In 2018, income inequality in the United States reached its highest level since the Census Bureau started studying it in 1967, despite the longest sustained period of economic growth in American history. The issue has become a flash point, with presidential contenders Bernie Sanders and Elizabeth Warren arguing for a wealth tax, while attacks on homeless people, labeled “parasites” and “bums,” are on the rise, according to the New York Times.
So it was invigorating to read about the winners of this year’s Nobel Memorial Prize in Economic Sciences, who took a scientific approach to reducing the harms of poverty. The laureates proved it could be done by tackling smaller questions, such as testing whether providing tutors for struggling students in India would make a difference versus expecting children to cope with a one-size-fits-all curriculum. The tailored instruction made for lasting improvements in achievement.
“Our goal is to make sure that the fight against poverty is based on scientific evidence,” Esther Duflo, the winner along with Abhijit Banerjee and Michael Kremer, told reporters on October 14. “It starts from the idea that often the poor are reduced to caricatures and often, even people who try to help them do not actually understand what are the deep roots of the problem.”
Policies devised to combat poverty often backfire, notes behavioral sciences writer Bruce Bower, who covered the award. These researchers not only helped create the science of development economics, he says, they made randomized controlled trials and fieldwork standard practice in the discipline.
The prize was notable also because Duflo, who works at MIT with Banerjee, is only the second woman to win a Nobel in economics. The field is grappling with long-standing problems with discrimination against women, what former Federal Reserve chief Janet Yellen recently called “an unacceptable culture.” After the Nobel announcement, Duflo said she hoped “many, many other women” would be inspired to persevere in economics as a result — and that men would give those women “the respect they deserve.”
Now let’s ponder a more distant inequality, in the Bronze Age.
About 4,000 years ago, farming households in central Europe included both wealthy individuals and unrelated people of little means, Bower reports. The researchers said they were “absolutely surprised” to find such inequity within households. The team also identified genetically unrelated high-status women who had presumably married into the families.

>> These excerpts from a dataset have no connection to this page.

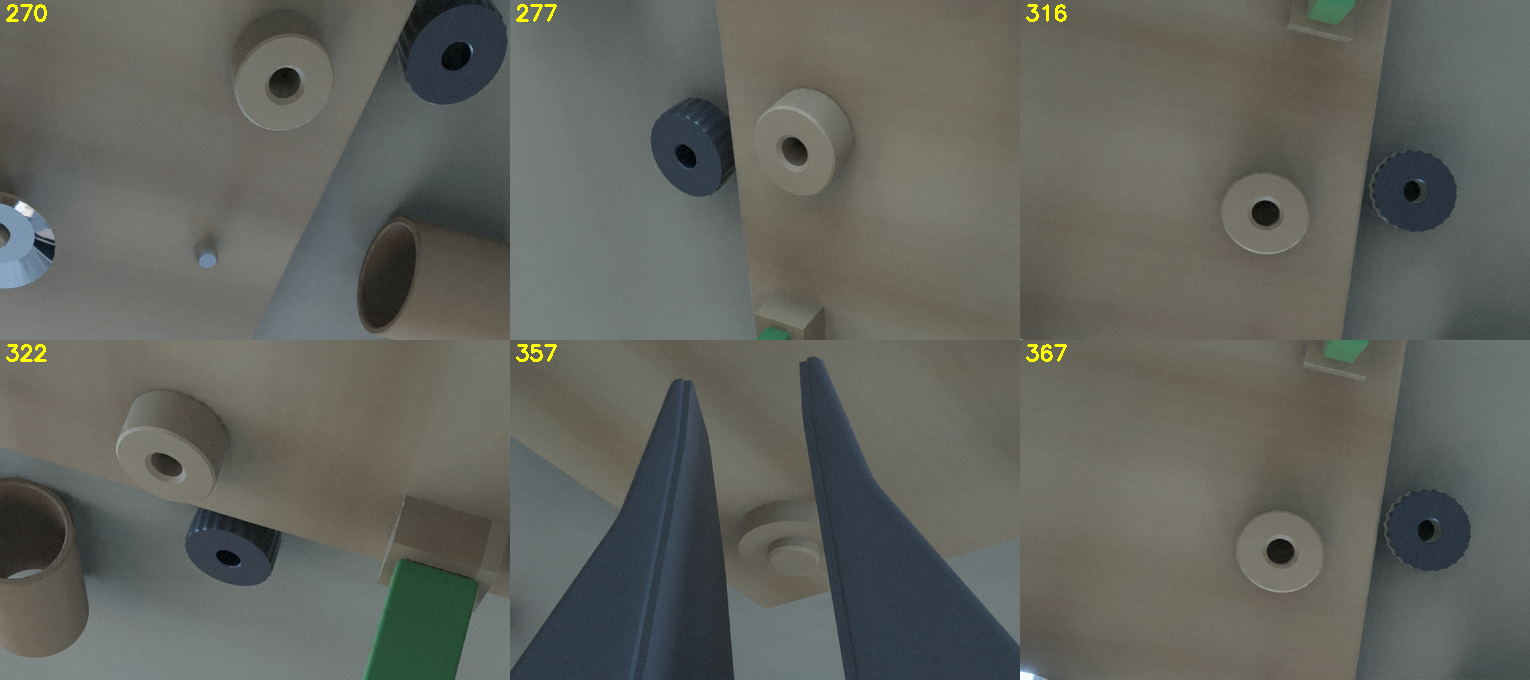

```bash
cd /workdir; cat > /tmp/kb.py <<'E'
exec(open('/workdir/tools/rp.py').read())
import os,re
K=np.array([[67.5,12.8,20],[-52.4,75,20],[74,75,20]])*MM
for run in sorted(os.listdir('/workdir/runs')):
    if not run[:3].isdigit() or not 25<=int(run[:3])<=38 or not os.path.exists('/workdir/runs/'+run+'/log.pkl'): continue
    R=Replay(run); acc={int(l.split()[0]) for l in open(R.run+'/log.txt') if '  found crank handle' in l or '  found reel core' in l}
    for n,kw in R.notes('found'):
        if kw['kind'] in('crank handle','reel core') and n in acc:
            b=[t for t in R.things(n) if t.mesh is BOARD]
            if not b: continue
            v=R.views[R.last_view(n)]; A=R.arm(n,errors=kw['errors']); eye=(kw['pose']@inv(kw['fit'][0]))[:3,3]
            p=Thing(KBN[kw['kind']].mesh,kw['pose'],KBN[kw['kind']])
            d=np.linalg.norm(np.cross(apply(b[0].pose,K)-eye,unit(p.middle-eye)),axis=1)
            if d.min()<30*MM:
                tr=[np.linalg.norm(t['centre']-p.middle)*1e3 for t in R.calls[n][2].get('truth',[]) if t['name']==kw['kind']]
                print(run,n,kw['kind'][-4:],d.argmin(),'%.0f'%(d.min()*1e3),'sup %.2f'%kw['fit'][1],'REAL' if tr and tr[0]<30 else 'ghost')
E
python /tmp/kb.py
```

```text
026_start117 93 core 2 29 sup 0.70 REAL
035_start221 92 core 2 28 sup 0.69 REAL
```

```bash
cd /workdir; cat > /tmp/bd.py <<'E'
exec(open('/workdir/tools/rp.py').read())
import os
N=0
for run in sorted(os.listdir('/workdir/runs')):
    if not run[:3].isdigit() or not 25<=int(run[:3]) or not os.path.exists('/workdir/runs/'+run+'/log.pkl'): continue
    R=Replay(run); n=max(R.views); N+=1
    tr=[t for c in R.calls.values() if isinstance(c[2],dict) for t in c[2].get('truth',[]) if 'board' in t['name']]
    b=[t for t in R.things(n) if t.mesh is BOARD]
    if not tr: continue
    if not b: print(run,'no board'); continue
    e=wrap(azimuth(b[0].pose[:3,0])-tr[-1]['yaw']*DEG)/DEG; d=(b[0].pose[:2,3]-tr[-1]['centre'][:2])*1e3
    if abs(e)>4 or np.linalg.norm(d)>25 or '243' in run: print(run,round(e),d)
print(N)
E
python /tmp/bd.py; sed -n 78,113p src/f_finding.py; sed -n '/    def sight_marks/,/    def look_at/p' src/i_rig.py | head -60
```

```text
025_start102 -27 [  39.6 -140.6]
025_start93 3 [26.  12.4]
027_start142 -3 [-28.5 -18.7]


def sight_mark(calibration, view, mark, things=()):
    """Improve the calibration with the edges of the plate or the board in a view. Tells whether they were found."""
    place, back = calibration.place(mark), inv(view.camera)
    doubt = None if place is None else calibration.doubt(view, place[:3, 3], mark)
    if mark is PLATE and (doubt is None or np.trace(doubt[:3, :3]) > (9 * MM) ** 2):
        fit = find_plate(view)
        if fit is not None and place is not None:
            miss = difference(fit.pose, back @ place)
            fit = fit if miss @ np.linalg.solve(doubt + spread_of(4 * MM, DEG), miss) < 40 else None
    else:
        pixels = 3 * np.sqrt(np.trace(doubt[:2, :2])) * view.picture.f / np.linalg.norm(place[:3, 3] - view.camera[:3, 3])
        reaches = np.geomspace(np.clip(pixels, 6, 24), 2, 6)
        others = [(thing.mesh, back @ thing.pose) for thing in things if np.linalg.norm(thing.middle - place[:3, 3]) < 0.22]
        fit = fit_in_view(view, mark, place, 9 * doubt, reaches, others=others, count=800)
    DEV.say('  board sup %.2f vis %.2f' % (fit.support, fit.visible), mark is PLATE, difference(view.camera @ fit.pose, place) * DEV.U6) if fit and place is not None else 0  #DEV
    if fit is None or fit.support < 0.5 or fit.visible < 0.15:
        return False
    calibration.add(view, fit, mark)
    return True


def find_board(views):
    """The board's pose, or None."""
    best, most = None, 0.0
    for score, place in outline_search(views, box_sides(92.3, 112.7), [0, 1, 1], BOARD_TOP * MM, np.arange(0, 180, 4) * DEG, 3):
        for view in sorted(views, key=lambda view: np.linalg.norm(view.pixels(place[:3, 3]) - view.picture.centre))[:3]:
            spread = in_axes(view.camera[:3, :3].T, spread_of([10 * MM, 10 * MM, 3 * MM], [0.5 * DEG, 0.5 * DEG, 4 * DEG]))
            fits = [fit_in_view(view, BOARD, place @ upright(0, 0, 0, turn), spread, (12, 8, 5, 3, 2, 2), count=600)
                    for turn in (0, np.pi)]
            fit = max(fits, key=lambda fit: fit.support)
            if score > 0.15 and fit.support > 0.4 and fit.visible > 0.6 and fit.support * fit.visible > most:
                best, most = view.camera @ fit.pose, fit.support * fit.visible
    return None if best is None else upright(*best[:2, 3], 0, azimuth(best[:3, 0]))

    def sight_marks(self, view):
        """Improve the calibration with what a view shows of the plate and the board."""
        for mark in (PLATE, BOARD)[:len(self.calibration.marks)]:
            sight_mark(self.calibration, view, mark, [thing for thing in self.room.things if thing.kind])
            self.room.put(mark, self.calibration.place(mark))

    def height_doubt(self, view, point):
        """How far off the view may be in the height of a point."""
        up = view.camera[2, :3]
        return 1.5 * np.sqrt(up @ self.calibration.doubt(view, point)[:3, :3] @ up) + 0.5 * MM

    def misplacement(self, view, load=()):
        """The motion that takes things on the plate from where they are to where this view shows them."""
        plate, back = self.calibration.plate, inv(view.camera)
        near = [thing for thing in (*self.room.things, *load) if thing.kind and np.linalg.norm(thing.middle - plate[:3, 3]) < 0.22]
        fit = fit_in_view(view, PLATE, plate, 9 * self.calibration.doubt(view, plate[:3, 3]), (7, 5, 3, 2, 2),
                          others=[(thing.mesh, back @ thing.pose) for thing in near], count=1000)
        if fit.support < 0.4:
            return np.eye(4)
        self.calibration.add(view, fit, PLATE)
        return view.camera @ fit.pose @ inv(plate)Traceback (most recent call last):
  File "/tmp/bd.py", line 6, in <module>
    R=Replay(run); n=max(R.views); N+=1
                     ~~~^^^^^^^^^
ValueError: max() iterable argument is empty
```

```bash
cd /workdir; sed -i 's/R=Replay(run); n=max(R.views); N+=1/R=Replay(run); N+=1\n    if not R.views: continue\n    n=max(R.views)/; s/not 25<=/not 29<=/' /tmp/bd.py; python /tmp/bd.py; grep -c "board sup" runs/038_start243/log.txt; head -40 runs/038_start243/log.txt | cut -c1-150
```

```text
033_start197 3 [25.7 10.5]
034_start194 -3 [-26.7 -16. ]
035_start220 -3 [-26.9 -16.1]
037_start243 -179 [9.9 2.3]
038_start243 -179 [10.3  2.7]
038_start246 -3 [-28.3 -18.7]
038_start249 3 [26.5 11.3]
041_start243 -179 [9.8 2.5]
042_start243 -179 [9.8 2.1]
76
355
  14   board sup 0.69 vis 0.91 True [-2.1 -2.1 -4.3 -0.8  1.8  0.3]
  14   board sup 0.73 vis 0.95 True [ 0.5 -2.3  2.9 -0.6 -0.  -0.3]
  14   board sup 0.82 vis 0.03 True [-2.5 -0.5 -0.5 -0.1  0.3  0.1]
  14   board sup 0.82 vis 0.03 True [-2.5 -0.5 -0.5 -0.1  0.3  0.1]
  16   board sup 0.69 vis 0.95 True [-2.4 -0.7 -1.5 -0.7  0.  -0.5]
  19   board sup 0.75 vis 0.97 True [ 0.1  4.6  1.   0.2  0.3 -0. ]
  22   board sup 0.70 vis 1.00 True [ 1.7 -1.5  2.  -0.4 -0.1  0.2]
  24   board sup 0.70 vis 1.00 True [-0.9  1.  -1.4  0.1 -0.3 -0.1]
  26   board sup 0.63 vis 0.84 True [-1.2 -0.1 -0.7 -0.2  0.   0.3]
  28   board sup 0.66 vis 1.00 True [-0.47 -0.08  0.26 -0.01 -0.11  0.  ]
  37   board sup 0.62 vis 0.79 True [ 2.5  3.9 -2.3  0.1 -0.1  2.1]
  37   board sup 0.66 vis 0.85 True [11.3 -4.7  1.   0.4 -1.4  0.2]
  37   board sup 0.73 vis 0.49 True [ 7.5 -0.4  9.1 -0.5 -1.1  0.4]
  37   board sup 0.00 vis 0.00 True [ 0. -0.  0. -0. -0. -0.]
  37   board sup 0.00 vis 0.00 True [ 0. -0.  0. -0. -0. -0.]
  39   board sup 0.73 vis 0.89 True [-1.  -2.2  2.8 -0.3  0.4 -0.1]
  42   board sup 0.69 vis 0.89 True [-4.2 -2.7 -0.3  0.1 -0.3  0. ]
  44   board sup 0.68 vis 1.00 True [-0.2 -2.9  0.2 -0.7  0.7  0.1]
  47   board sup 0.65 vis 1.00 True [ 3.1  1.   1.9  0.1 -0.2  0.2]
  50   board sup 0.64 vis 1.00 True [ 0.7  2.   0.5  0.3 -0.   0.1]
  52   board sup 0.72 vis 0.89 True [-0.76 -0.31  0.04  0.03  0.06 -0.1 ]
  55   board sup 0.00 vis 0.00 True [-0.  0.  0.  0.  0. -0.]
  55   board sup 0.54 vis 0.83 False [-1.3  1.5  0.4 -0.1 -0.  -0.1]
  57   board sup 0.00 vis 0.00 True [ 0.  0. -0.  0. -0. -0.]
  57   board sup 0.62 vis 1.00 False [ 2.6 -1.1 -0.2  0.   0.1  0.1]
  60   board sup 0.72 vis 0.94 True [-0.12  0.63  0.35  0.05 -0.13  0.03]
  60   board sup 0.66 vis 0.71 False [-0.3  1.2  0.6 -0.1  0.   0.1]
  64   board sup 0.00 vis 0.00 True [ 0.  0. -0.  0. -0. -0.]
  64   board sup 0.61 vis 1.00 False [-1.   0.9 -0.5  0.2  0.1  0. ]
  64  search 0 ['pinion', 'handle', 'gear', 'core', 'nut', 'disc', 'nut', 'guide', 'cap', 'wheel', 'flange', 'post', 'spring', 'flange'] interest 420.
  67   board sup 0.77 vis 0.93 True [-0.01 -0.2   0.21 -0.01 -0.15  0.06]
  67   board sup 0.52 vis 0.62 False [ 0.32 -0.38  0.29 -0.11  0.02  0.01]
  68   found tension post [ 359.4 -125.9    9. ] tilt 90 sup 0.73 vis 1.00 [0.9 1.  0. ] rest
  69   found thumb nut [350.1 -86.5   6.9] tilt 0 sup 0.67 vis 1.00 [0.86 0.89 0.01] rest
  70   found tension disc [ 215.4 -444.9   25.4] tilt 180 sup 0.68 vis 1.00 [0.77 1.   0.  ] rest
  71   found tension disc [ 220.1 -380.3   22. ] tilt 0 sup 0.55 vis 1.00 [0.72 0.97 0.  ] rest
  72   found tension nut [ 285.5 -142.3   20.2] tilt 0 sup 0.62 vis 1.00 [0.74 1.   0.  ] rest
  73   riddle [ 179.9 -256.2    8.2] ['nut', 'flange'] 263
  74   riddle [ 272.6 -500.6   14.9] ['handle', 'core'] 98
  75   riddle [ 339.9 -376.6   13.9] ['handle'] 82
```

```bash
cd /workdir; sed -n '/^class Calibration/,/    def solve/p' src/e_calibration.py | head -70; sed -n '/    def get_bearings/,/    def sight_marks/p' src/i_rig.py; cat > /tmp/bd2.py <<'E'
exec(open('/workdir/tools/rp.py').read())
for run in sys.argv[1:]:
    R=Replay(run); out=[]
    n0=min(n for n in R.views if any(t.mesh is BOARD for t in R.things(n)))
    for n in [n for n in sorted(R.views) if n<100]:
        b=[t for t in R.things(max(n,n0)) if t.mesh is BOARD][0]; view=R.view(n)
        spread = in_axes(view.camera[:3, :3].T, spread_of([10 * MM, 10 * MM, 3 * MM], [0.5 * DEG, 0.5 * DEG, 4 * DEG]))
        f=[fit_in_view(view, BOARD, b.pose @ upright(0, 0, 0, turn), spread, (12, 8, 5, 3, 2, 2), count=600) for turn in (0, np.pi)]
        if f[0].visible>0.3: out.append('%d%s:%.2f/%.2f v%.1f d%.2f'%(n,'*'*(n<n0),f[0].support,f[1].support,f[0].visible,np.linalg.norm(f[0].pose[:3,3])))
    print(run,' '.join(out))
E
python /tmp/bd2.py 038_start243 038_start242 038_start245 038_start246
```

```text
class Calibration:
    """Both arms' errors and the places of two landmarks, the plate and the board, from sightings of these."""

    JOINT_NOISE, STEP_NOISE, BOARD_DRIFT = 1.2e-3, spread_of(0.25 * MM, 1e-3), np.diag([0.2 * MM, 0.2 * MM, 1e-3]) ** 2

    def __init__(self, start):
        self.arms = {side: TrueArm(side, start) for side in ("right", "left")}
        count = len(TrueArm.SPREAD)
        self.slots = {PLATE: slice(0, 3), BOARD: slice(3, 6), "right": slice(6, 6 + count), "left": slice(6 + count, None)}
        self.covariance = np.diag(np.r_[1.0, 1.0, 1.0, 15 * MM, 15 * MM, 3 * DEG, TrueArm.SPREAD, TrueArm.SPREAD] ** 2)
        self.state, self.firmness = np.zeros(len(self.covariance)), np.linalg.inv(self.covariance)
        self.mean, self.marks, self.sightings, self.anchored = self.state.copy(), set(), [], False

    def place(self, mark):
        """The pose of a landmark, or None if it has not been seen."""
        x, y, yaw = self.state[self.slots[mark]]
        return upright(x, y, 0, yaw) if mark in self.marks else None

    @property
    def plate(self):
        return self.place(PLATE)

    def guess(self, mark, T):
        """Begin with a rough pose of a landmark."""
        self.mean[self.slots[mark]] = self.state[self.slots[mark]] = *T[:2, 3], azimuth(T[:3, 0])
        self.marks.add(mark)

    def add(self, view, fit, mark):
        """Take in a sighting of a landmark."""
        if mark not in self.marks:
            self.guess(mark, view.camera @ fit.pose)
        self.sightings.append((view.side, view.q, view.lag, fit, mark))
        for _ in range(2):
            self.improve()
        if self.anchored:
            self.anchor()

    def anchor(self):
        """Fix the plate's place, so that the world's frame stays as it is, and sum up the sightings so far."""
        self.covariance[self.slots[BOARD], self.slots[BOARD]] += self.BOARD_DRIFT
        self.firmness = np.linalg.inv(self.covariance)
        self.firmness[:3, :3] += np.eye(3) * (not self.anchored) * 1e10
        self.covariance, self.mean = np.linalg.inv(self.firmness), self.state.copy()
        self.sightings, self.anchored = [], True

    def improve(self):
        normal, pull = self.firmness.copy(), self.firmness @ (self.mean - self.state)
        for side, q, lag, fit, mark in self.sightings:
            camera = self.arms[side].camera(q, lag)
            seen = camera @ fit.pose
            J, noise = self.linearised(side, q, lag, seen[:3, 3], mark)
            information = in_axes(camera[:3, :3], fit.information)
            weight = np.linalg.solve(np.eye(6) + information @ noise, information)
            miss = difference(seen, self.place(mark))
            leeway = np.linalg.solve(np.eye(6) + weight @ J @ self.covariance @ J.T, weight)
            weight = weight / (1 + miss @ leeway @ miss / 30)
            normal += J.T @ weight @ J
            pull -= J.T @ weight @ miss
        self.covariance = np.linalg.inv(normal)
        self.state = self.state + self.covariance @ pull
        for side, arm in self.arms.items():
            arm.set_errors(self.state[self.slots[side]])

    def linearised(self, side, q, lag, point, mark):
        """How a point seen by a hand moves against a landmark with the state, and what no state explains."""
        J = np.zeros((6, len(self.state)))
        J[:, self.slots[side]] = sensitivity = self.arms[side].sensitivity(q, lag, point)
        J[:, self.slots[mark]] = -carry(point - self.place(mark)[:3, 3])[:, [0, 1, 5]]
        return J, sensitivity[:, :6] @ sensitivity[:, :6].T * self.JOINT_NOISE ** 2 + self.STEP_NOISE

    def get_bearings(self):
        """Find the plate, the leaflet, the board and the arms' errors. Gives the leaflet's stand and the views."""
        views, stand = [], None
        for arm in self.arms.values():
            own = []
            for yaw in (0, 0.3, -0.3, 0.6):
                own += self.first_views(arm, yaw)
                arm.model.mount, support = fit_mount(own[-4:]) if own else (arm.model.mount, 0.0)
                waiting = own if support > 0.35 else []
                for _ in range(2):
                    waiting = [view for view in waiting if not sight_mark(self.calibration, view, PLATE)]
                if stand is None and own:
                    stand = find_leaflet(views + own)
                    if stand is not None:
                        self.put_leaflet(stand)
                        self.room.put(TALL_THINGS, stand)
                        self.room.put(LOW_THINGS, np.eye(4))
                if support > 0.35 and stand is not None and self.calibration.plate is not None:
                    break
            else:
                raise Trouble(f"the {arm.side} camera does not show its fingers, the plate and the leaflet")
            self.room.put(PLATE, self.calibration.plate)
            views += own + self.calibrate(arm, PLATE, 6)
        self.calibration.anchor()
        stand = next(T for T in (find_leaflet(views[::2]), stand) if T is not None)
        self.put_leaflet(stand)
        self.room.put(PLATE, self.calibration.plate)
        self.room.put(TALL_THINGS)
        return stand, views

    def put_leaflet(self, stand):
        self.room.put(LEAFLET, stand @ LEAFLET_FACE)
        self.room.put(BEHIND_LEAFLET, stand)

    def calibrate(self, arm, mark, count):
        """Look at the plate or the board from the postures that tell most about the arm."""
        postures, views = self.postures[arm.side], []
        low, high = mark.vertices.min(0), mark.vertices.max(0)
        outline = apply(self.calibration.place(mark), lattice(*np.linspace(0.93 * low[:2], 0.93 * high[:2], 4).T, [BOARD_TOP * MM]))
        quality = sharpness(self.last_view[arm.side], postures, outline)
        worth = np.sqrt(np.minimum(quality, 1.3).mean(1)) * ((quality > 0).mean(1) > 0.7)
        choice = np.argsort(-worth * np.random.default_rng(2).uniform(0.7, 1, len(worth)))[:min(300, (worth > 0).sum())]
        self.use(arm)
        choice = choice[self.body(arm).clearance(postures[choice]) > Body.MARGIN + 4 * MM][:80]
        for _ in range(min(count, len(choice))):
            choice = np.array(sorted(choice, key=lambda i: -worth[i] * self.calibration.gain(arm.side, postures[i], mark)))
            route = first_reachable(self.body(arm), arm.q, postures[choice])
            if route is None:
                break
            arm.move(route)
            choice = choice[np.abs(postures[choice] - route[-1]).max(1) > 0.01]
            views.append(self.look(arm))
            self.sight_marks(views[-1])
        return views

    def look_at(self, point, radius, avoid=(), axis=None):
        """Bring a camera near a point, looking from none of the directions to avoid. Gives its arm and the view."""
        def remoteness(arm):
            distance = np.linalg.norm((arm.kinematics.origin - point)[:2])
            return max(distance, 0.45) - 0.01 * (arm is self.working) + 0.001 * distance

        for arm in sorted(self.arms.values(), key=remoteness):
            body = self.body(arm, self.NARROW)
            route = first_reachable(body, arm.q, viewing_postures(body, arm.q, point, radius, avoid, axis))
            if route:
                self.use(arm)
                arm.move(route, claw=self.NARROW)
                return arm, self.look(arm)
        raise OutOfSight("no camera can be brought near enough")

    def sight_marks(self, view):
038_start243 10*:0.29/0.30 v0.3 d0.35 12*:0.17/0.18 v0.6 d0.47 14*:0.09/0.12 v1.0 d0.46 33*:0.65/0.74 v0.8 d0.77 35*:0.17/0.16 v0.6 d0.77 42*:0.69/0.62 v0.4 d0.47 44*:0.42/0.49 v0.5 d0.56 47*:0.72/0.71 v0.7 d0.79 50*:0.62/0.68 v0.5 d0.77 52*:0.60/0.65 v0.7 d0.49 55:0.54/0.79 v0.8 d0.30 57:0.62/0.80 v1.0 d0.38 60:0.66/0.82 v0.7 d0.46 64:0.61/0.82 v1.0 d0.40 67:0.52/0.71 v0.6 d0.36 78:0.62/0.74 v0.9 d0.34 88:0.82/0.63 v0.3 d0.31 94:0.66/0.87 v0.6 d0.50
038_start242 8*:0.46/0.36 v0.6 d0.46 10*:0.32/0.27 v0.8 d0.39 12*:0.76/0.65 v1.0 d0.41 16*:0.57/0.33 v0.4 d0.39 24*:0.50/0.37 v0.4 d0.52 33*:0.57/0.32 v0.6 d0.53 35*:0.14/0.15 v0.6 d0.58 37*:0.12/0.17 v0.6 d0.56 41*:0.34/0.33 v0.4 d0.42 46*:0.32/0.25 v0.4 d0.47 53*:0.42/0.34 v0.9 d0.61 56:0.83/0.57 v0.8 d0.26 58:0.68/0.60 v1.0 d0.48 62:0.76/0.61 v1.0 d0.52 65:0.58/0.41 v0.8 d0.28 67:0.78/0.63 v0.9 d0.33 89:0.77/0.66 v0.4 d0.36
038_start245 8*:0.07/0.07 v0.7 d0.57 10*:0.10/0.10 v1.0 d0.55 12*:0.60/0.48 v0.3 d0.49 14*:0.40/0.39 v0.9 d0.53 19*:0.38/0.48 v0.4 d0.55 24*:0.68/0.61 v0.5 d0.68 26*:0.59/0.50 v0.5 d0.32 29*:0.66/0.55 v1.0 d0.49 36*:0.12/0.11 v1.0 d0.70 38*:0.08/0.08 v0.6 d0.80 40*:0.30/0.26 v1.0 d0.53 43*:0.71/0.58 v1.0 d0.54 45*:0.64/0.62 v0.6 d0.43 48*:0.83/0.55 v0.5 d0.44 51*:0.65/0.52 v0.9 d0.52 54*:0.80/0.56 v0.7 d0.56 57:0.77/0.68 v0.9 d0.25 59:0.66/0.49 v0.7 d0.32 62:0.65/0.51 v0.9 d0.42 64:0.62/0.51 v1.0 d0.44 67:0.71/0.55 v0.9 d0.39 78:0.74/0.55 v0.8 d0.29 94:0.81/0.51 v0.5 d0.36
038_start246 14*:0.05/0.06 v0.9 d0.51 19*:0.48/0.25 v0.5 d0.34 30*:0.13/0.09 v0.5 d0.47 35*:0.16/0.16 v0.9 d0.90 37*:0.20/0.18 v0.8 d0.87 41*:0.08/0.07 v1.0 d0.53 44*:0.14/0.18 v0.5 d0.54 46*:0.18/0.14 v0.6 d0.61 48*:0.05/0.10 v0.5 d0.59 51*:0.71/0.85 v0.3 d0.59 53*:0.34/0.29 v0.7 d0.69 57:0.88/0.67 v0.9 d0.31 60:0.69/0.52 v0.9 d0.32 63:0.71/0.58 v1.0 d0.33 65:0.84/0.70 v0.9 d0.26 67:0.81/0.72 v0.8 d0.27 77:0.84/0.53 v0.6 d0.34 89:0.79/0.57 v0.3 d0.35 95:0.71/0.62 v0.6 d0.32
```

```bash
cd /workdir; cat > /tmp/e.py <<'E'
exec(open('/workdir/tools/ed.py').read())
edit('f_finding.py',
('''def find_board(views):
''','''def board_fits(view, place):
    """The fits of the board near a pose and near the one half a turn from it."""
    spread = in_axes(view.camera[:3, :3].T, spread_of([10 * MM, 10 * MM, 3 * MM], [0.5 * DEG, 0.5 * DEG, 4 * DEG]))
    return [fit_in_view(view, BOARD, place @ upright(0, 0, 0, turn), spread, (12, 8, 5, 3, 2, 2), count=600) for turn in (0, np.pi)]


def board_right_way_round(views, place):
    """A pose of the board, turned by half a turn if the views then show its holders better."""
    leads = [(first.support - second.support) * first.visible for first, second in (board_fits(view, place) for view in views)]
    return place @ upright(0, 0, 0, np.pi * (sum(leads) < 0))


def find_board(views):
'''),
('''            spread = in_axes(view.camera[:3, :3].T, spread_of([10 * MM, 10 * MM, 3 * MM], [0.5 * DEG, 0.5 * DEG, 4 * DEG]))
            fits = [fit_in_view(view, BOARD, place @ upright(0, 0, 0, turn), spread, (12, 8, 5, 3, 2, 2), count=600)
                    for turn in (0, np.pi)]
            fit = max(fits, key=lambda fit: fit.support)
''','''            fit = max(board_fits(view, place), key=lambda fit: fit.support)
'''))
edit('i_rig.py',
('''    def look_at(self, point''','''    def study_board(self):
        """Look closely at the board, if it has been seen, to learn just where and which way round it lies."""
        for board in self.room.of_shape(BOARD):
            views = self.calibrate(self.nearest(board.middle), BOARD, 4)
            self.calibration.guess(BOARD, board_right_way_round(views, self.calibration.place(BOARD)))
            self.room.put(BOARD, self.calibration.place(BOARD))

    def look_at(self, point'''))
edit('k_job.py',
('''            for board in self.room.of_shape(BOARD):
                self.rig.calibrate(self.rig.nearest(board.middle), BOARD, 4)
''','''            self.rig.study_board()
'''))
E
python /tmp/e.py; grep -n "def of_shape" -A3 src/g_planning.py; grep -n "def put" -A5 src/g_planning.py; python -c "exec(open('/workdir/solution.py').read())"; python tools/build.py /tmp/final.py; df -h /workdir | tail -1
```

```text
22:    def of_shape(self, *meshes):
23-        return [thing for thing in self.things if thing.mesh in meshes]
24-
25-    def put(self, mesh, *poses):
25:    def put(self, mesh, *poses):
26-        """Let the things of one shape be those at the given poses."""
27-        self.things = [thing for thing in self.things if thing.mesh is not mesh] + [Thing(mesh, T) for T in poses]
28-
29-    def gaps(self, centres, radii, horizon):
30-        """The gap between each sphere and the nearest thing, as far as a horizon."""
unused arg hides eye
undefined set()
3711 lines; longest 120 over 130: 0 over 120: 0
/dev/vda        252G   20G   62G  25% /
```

“It’s the beginning of a period of expanded social complexity,” Bower says of the Bronze Age. It’s not clear what role the poor people played in those households, but they may have been the precursors to the slaves common in some ancient Greek and Roman families. And the fact that women from afar married into those households may note the beginnings of a male-dominated society. Science gives us insights into how human societies develop and change and invents ways we can alleviate suffering, even if that means, as was the case for Duflo and her colleagues, improving the practice of science itself.